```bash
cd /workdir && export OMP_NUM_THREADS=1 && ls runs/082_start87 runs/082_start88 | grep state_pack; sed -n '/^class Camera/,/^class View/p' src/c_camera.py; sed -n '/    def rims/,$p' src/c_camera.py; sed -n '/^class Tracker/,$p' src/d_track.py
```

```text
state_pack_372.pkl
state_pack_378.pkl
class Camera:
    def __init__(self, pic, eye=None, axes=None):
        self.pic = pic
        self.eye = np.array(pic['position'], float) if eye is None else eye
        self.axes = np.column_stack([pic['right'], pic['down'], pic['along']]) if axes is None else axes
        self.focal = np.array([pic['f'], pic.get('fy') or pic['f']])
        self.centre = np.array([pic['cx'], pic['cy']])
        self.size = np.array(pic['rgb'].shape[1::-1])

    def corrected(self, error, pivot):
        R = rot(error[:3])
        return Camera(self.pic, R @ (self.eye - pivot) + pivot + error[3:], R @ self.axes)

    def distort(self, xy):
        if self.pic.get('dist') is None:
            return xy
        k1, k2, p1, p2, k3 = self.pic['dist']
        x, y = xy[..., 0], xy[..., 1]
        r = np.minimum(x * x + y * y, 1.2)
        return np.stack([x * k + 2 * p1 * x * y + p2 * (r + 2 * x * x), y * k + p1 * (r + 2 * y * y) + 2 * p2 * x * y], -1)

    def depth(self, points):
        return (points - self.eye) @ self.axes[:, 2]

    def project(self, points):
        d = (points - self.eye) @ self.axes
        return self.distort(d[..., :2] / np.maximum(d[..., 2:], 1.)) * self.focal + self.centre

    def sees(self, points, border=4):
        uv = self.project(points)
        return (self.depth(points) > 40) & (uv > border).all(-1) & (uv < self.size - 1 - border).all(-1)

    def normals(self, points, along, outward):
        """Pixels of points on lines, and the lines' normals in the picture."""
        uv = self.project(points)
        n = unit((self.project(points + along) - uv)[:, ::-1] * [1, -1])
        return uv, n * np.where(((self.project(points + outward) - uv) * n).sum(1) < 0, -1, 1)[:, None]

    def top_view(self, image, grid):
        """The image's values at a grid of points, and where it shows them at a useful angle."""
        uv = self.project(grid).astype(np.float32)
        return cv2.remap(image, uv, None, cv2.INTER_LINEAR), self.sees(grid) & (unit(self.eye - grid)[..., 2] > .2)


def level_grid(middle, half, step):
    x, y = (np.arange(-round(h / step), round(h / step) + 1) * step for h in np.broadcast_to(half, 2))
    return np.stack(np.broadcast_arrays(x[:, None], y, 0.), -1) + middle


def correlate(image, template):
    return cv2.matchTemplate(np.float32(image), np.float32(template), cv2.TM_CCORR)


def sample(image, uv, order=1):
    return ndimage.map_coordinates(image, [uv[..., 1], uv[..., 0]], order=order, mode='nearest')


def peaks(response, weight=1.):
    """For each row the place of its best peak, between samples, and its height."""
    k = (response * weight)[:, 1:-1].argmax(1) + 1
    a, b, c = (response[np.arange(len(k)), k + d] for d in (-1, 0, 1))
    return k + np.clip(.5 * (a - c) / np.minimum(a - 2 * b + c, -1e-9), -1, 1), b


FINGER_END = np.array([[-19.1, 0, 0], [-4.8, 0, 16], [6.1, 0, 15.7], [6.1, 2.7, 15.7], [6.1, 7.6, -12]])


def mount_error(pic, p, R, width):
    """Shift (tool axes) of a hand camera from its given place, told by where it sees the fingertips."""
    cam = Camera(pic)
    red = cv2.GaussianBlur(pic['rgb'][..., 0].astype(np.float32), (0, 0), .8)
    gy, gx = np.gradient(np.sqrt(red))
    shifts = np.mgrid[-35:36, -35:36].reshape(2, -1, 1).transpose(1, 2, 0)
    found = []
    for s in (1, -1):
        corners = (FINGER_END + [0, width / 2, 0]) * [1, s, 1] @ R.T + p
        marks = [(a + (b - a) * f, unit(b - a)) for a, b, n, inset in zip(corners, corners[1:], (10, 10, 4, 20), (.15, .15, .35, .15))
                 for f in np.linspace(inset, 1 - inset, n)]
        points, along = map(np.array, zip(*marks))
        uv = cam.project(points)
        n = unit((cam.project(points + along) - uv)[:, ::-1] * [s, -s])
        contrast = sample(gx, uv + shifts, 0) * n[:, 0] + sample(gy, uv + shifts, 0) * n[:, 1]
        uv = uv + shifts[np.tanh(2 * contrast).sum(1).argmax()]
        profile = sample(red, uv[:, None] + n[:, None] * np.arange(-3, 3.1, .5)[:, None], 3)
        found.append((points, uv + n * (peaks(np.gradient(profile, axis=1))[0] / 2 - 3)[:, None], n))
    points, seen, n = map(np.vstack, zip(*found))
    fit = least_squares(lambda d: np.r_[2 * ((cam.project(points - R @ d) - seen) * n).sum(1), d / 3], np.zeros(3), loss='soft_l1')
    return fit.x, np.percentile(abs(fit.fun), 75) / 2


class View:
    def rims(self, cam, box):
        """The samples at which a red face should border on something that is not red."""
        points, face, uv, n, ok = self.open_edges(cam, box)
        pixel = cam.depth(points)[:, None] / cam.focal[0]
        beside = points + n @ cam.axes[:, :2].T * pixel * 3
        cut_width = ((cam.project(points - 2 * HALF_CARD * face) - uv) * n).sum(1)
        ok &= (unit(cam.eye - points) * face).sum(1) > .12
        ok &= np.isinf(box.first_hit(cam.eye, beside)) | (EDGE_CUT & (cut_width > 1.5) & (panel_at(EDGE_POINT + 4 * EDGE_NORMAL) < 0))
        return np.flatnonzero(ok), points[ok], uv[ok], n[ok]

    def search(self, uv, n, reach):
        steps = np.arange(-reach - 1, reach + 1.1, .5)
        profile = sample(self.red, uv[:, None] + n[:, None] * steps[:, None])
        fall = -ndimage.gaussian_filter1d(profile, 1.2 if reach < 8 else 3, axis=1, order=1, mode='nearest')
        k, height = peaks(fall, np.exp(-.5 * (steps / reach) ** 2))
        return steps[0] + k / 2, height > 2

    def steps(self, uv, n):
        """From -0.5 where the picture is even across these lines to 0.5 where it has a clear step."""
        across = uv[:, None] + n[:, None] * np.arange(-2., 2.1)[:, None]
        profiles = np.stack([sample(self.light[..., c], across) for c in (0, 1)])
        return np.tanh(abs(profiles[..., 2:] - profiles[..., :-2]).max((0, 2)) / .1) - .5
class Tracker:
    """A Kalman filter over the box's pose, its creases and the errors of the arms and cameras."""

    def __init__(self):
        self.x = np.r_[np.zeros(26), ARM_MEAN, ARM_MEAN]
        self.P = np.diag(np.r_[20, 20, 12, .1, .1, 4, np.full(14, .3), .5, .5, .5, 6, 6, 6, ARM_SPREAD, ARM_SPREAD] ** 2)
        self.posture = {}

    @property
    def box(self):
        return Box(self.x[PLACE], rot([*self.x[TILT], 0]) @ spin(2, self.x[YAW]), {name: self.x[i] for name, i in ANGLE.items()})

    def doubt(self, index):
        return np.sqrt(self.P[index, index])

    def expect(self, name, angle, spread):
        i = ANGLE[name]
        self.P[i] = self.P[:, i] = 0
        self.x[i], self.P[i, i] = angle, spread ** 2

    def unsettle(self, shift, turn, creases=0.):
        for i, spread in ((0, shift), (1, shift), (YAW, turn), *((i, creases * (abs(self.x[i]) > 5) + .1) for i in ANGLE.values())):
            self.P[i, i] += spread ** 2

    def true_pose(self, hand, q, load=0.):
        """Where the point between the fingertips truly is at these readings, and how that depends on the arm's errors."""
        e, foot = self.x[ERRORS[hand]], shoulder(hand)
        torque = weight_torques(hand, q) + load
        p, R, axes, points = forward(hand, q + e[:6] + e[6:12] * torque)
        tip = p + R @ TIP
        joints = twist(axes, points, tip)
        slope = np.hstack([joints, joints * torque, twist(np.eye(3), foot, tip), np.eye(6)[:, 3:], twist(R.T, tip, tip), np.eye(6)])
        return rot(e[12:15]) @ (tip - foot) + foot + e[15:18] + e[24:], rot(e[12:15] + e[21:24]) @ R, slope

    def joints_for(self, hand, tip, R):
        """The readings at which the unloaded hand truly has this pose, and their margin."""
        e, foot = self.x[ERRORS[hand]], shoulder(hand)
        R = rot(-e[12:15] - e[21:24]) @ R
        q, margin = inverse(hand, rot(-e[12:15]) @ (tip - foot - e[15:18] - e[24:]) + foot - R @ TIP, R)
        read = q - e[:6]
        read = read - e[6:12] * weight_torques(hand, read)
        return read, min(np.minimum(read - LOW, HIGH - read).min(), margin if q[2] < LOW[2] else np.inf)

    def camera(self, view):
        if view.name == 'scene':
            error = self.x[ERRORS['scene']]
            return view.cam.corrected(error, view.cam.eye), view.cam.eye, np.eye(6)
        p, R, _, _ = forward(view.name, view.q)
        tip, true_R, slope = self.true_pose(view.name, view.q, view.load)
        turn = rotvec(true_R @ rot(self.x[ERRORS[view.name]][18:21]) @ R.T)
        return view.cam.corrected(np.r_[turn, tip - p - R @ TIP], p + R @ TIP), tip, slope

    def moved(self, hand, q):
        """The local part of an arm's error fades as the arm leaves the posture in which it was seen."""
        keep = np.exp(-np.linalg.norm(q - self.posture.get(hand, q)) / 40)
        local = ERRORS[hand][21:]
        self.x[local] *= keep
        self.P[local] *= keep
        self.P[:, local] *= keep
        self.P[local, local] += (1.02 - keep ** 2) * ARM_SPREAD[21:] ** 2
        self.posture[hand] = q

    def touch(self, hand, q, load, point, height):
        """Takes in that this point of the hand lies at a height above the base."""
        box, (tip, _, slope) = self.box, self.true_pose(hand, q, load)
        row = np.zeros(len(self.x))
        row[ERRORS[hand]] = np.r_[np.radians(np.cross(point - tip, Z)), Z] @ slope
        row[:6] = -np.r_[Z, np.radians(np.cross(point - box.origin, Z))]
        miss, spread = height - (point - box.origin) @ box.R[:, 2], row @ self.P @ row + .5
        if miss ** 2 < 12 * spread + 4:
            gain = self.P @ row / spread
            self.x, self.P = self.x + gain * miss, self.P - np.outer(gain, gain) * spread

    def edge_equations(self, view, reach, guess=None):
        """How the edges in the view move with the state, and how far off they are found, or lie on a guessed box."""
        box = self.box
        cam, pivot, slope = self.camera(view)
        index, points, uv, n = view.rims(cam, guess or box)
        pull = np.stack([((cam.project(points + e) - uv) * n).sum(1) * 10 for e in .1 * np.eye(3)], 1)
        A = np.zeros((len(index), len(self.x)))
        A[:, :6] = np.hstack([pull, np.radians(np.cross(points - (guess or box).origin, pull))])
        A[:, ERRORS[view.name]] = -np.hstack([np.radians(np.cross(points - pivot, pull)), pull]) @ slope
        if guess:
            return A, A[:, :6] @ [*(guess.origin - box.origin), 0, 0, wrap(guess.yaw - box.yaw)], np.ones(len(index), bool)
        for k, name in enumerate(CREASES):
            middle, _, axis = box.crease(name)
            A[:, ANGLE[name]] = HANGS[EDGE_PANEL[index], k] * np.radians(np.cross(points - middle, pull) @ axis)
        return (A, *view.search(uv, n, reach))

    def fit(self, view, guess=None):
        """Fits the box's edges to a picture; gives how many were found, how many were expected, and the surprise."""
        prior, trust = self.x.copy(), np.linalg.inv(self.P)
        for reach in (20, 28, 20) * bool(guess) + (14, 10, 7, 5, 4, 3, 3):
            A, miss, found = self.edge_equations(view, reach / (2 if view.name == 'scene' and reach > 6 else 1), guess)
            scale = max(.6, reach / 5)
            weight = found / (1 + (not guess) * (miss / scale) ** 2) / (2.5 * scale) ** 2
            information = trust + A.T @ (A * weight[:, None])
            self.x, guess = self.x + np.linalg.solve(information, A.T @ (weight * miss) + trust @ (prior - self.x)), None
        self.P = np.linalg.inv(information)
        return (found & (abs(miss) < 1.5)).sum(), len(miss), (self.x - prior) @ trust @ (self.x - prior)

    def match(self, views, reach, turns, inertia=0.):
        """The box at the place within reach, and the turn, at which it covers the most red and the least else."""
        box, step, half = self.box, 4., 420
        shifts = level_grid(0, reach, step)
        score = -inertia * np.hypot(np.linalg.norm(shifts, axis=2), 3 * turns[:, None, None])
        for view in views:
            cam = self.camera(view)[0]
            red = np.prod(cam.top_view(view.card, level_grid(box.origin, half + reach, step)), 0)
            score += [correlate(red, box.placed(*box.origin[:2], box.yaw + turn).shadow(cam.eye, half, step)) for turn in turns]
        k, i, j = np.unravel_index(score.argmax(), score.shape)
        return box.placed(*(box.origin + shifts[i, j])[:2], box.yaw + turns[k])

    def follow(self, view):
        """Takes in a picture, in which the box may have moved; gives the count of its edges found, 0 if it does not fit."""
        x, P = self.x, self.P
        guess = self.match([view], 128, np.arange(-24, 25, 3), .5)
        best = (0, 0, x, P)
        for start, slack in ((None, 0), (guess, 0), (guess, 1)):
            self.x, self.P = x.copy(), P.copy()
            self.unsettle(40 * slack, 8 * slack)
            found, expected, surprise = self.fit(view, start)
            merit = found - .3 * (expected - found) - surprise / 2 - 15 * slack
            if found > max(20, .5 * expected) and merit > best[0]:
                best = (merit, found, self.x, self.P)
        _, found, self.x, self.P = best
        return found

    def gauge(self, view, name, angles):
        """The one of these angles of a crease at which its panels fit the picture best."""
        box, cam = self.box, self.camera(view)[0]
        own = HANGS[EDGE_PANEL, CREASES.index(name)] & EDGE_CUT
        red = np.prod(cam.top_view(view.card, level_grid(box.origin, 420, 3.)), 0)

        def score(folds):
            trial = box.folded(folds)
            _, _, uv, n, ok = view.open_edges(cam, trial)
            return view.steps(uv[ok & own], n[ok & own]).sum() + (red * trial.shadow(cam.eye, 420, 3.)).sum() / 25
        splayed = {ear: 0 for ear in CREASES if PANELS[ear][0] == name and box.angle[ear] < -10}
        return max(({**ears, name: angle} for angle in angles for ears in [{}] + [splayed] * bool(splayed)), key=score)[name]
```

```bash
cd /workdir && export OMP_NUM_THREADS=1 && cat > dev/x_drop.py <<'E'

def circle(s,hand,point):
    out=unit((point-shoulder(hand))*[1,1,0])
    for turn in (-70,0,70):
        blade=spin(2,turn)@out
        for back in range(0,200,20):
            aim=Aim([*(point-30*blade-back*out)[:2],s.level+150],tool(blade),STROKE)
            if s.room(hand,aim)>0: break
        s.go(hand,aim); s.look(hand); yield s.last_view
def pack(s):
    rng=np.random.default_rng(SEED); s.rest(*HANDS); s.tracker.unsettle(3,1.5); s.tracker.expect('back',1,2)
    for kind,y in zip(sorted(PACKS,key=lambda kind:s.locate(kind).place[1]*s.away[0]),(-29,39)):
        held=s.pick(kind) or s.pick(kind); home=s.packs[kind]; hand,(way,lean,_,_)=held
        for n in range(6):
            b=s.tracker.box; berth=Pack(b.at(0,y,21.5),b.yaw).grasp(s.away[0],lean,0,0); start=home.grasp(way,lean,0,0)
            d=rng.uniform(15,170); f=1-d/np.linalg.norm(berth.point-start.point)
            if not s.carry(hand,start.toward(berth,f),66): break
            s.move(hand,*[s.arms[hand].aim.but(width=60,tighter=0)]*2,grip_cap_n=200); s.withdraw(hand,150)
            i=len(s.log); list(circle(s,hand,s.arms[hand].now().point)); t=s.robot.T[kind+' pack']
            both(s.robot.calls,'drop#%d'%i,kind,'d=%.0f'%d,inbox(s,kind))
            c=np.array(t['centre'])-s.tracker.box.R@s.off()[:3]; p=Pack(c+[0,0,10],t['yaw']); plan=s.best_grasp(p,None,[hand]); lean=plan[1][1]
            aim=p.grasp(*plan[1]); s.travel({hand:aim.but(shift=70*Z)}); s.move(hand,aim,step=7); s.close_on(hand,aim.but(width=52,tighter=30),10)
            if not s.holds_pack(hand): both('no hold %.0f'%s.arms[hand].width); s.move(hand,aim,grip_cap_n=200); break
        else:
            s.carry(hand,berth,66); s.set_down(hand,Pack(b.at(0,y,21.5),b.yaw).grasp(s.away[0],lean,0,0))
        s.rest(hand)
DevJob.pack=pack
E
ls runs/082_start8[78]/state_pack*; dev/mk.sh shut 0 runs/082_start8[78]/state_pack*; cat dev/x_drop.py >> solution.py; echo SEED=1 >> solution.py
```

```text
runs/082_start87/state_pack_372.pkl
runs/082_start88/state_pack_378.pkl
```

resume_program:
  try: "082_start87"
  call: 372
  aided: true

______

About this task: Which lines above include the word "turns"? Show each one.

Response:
    def match(self, views, reach, turns, inertia=0.):
        score = -inertia * np.hypot(np.linalg.norm(shifts, axis=2), 3 * turns[:, None, None])
            score += [correlate(red, box.placed(*box.origin[:2], box.yaw + turn).shadow(cam.eye, half, step)) for turn in turns]
        return box.placed(*(box.origin + shifts[i, j])[:2], box.yaw + turns[k])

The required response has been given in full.